Crescer não é nada fácil. E se não é quando se tem as coisas no lugar, o contrário torna essa caminhada ainda mais espinhosa, cheia de curvas inesperadas e desgastante. É o que acontece com Abigail, personagem central do romance Os tais caquinhos (Companhia das Letras), de Natércia Pontes.
Narrado por meio de capítulos breves – que mais funcionam como episódios –, Os tais caquinhos é um mergulho na intimidade de alguém que cresce em meio a uma família disfuncional, e as consequências dessa experiência para esse alguém. No romance, Abigail vive com seu pai, Lúcio, e sua irmã mais nova, Berta. Sem que saibamos o porquê, sua mãe os abandonou, levando consigo suas outras irmãs. E o cotidiano dessa família que fica passa ao largo daquilo que poderia ser tido como convencional. Uma vida em desalinho.

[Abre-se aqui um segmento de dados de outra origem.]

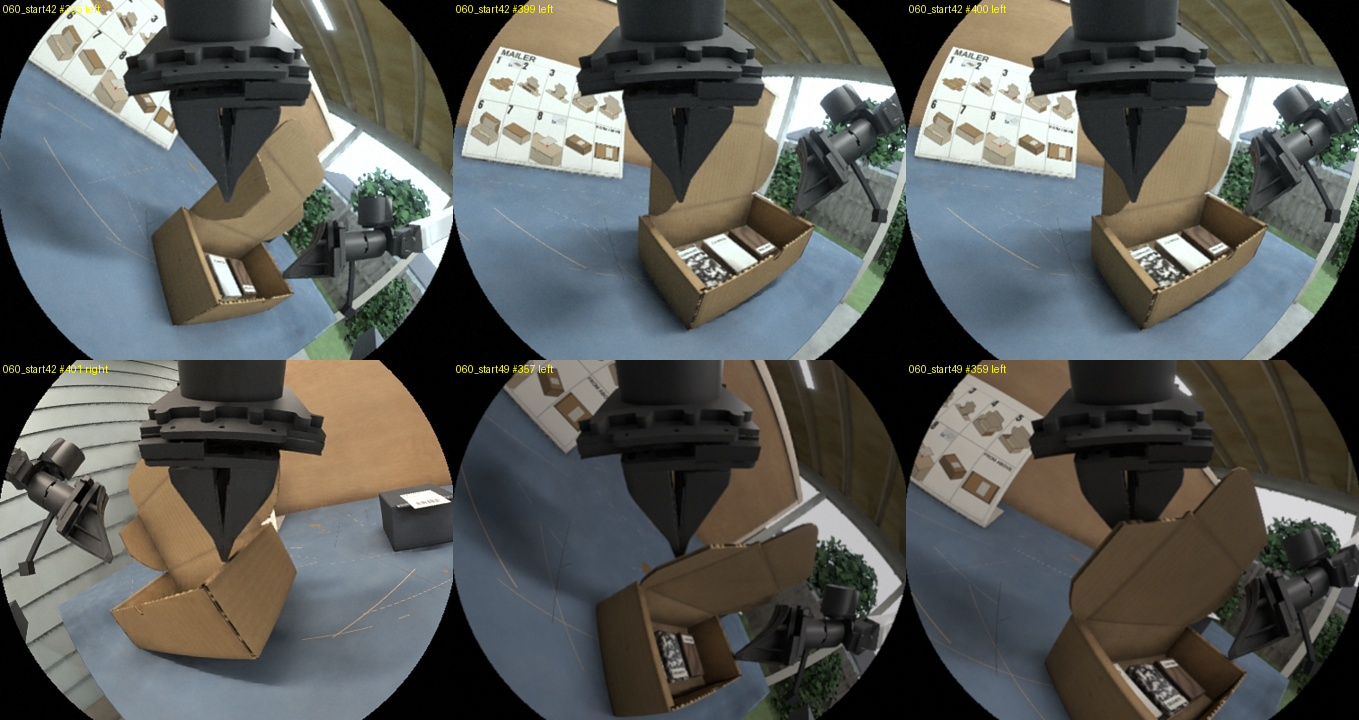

Uma das primeiras coisas que chamam atenção no romance é o apartamento caótico no qual a família de Abigail vive. Imundo e desorganizado, não são poucos os momentos em que Pontes nos entrega cenas nas quais todo o desasseio dessa casa é quase palpável. São baratas que não se sentem acuadas naquele lar, caixas e mais caixas de livros que se desmancham cedo ou tarde, uniformes escolares sujos etc e etc. Isto sem contar a escassez de comida – se não ganharem ovos das vizinhas, as crianças correm o sério risco de só ter o almoço que fazem fora como única refeição do dia. Tratar esse ambiente mal arranjado como uma representação tácita da vida desses três é uma analogia dada de graça pela autora.
Se Lúcio vive num estado de apatia extrema a ponto de deixar as filhas à beira do desamparo – é importante sentir fome, ele diz em algum momento – , Berta se faz ausente quase que por completo. Passa a maior parte do tempo colada em sua amiga, Mariana. Praticamente mora em sua casa, recebendo atenção e cuidados de sua mãe, inclusive. E apesar da proximidade óbvia de ambos com Abigail, a sensação é de que eles são periféricos a ela. O que de certa forma isola a garota com seus dilemas pessoais e escolhas vacilantes. Uma vida solitária.
A adolescência de Abigail é permeada por silêncios que a todo tempo ensaiam um esporro. Do tédio dos dias em que nada acontece aos dias em que ela conhece todos os motéis da cidade com um dos seus namorados. De repente uma cisão que a abala e ela continua a andar, seja lá para onde. Vestindo uma camisa da Obituary com Sepultura, Faith No More ou qualquer banda de rock pesado embalando suas inquietudes, Abigail vai tentando desbravar a vida como pode, tentando achar passagens nos pequenos vãos em meio ao seu dia a dia. Seja por curiosidade ou por apenas dar de ombros, a menina se joga nas mais diversas experiências que lhe aparecem pela frente. E como acontece com boa parte da juventude que sente-se deslocada ao mesmo tempo que tenta se entender, ela se permite ao sexo e às drogas de maneira que assustaria qualquer adulto desavisado e que não presta muito atenção ao seu redor. Seja para buscar algo que a preencha ou apenas porque é o que se tem para o hoje.
Os tais caquinhos é um romance em que aparentemente nada acontece, mas a todo o momento consegue nos pôr dentro desse turbilhão que é crescer sem ter perspectiva alguma, apenas uma esperança insegura. Por ser narrado em primeira pessoa, no que por vezes parecem notas de um diário de alguém que só encontra ali um espaço para se perceber inteira, Natércia Pontes consegue imprimir um tom pessoal, quase confessional ao texto. A autora também acerta ao fazer da (falta de) noção de tempo um reflexo interessante das incertezas dos dias que passam sem que se perceba. Pelo menos não com exatidão, ou melhor, com pouca ou nenhuma importância. A irrelevância presente em todo o romance parece proposital. O que faz dele uma provocação despretensiosa a esse sentimento de que a vida precisa ser gloriosa ou ao menos cheia de emoção quando na maioria das vezes ela é na verdade isso, um amontoado de dias sem que muita coisa aconteça, podendo seguir infindamente de tal maneira ou acabar na cena anterior.